Dix nouvelles accusations d’agression sexuelle ont été déposées mercredi au palais de justice d’Ottawa contre le Dr Vincent Nadon.

Dix nouvelles présumées victimes du Dr Nadon

Dix nouvelles accusations d’agression sexuelle ont été déposées mercredi au palais de justice d’Ottawa contre le Dr Vincent Nadon.

Ces accusations sont liées à des incidents mettant en cause dix nouvelles présumées victimes, selon l’Unité de lutte contre les agressions sexuelles et la violence faite aux enfants du Service de police d’Ottawa (SPO). Il 

L’homme de 56 ans qui vit à Chelsea et qui pratiquait la médecine à la Clinique de services de santé de l’Université d’Ottawa, sur la rue Rideau, fait déjà face à une accusation d’agression sexuelle et à une accusation de voyeurisme par la production illégale d’une vidéo.

Le SPO avait procédé à l’arrestation du Dr Nadon au mois de janvier après avoir reçu une plainte d’une femme qui avait eu un rendez-vous avec le médecin plus tôt dans le mois.
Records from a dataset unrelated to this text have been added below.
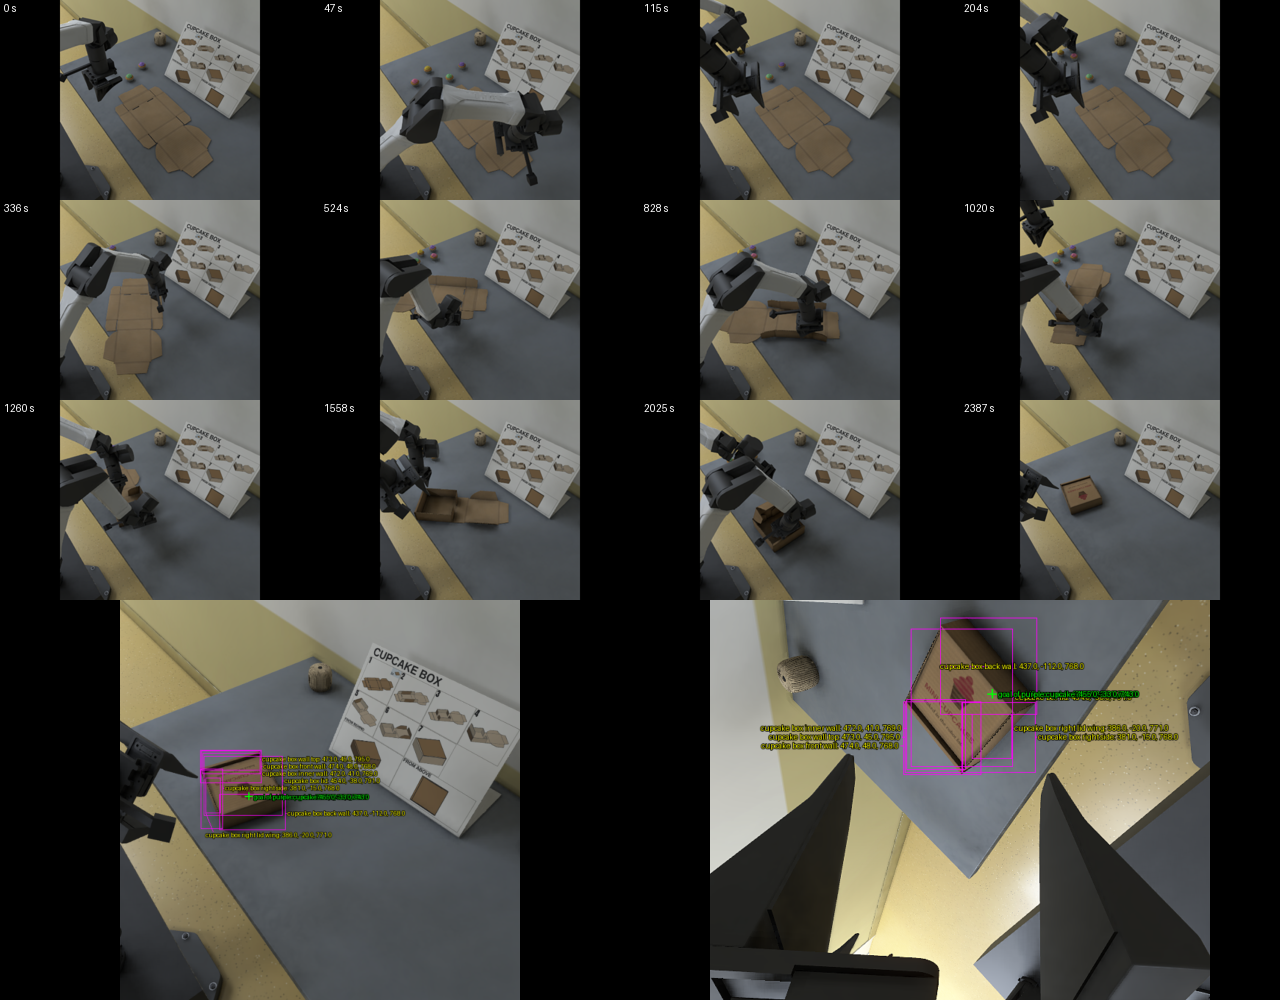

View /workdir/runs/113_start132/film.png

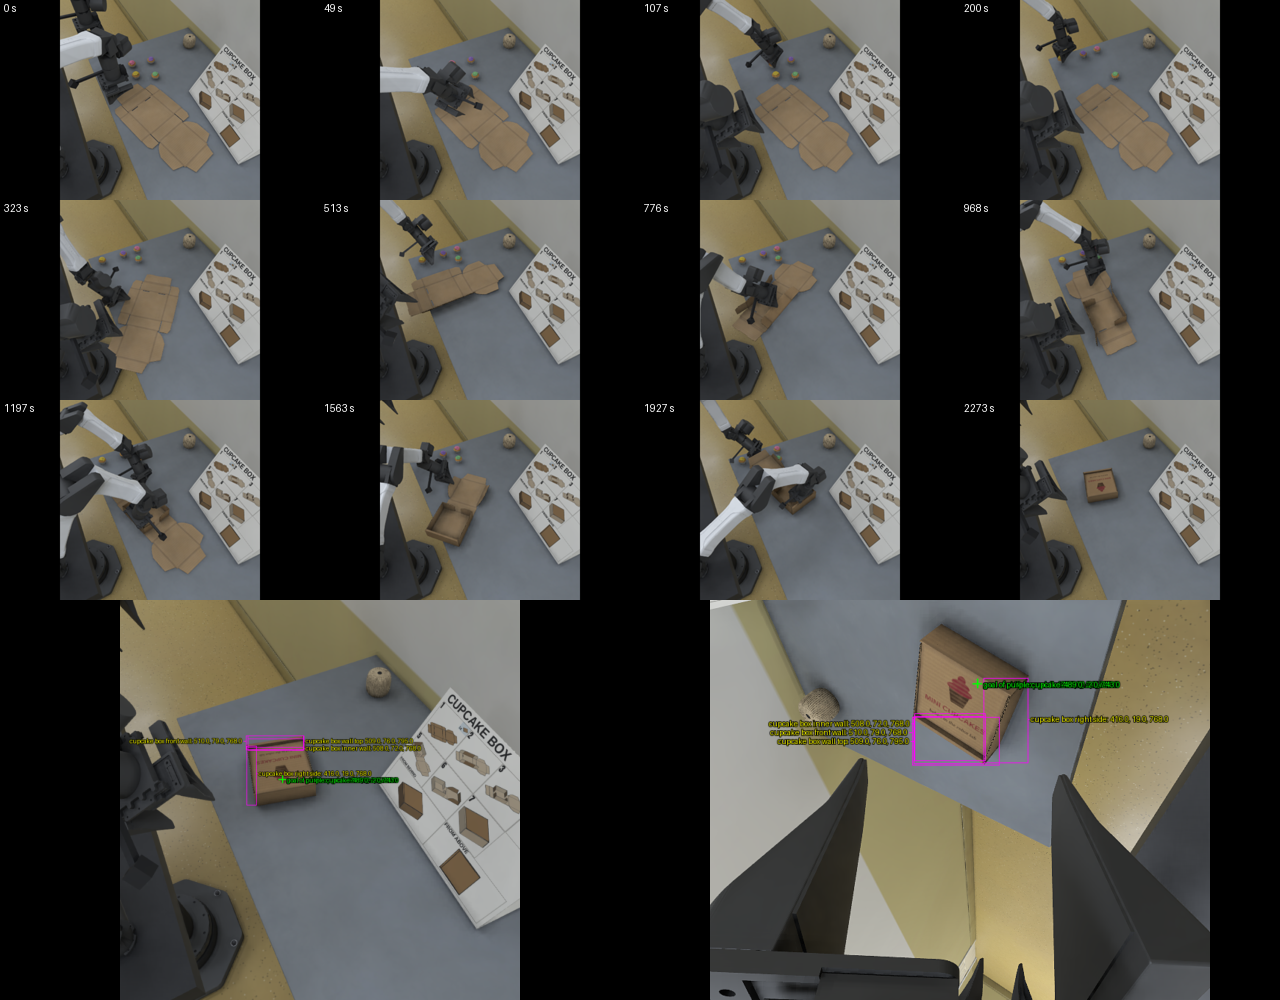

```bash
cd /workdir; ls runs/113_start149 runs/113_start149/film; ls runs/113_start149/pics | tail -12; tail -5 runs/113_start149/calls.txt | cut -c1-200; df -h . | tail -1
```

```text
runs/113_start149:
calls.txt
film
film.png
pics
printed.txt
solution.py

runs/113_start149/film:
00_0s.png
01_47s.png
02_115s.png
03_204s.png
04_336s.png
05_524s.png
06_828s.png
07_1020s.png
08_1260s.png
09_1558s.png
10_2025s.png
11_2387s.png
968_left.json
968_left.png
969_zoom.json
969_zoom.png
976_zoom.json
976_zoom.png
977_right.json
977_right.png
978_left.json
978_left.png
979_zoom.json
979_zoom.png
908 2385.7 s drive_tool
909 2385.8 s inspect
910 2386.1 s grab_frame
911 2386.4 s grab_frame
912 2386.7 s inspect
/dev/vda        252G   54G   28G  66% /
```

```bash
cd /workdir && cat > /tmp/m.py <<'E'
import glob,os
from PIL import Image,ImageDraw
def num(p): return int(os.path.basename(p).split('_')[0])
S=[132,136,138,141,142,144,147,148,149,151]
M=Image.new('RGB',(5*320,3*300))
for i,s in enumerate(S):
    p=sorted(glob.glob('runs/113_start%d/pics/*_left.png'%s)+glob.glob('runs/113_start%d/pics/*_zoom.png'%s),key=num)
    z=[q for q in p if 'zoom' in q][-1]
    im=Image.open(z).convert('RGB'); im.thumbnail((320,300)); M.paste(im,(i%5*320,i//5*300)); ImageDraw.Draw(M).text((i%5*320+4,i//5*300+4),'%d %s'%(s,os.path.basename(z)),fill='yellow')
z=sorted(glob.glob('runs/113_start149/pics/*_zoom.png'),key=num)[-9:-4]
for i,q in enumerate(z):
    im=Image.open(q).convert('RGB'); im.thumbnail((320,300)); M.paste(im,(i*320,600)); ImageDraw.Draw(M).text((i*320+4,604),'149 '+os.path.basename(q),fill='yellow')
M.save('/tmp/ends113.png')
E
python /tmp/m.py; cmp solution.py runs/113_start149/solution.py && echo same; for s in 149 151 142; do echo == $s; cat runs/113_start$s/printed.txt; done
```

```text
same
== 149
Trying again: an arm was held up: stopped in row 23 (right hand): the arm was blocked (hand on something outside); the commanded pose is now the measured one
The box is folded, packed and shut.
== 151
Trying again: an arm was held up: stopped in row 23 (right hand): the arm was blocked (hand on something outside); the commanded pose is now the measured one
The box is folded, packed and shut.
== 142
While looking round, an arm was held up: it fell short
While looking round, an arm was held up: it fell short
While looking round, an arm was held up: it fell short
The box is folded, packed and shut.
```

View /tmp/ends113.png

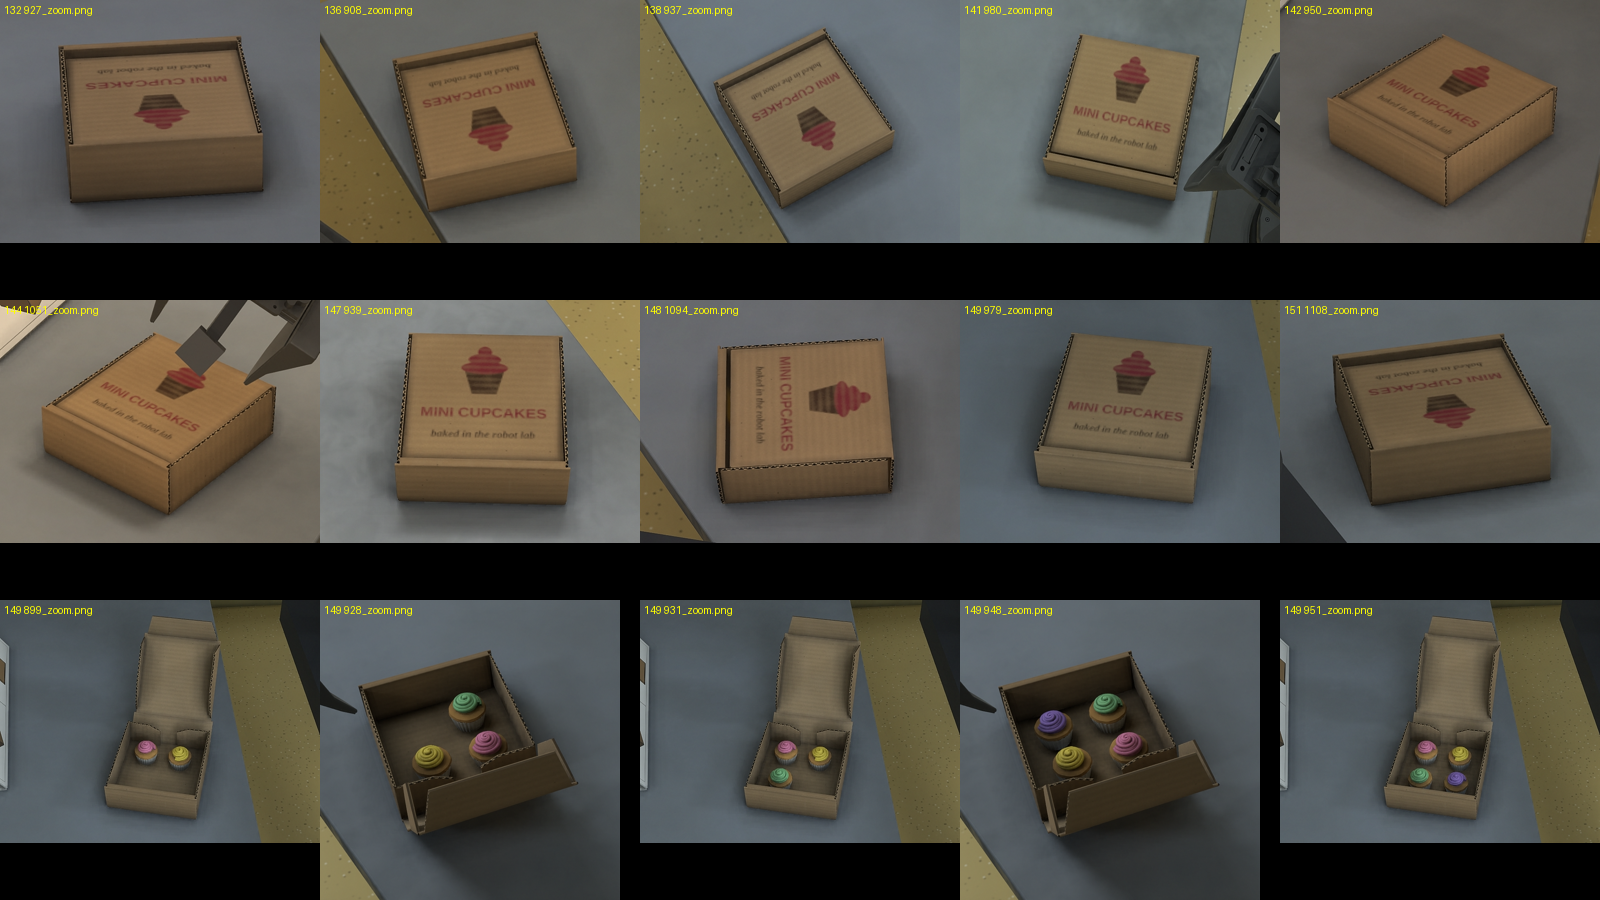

Selon la police, la plaignante a soupçonné qu’on l’a filmée sans son accord et à son insu durant l’examen médical. 

Le Dr Nadon avait été inculpé le 18 janvier, mais il avait été libéré le 23 janvier et ordonné à la détention à domicile alors que la police poursuivait son enquête dans ce dossier. 

Depuis la divulgation de cette affaire, des patientes du médecin ont communiqué avec la police, d’où le dépôt des nouvelles accusations. Les actes allégués reprochés au médecin remontent jusqu’à 1995, selon l’acte d’accusation.

Le médecin a de nouveau été arrêté par la police d’Ottawa chez lui, mercredi. Il est apparu devant le tribunal par vidéoconférence mercredi après-midi, puis libéré sous de strictes conditions. Le suspect s’est notamment vu interdire de communiquer avec les présumées victimes ainsi qu’avec ses anciennes patientes et des membres du personnel de l’Université d’Ottawa. Il ne pourra utiliser un ordinateur, sauf en présence de sa femme. Le tribunal lui a aussi interdit d’utiliser de l’équipement électronique lui permettant d’enregistrer et stocker de l’information. Son frère et sa femme se sont encore une fois portés garants des conditions de libération.

La police d’Ottawa craint qu’il y ait d’autres victimes. Toute personne ayant des renseignements concernant ce dossier est priée d’appeler la ligne-info de l’Unité de lutte contre les agressions sexuelles et la violence faite aux enfants du SPO au 613-236-1222, poste 5944, d’envoyer un courriel au mcm@ottawapolice.ca ou en communiquant avec Échec au crime au 1-800-222-8477.

Le dossier doit revenir en cour à Ottawa le 14 mars.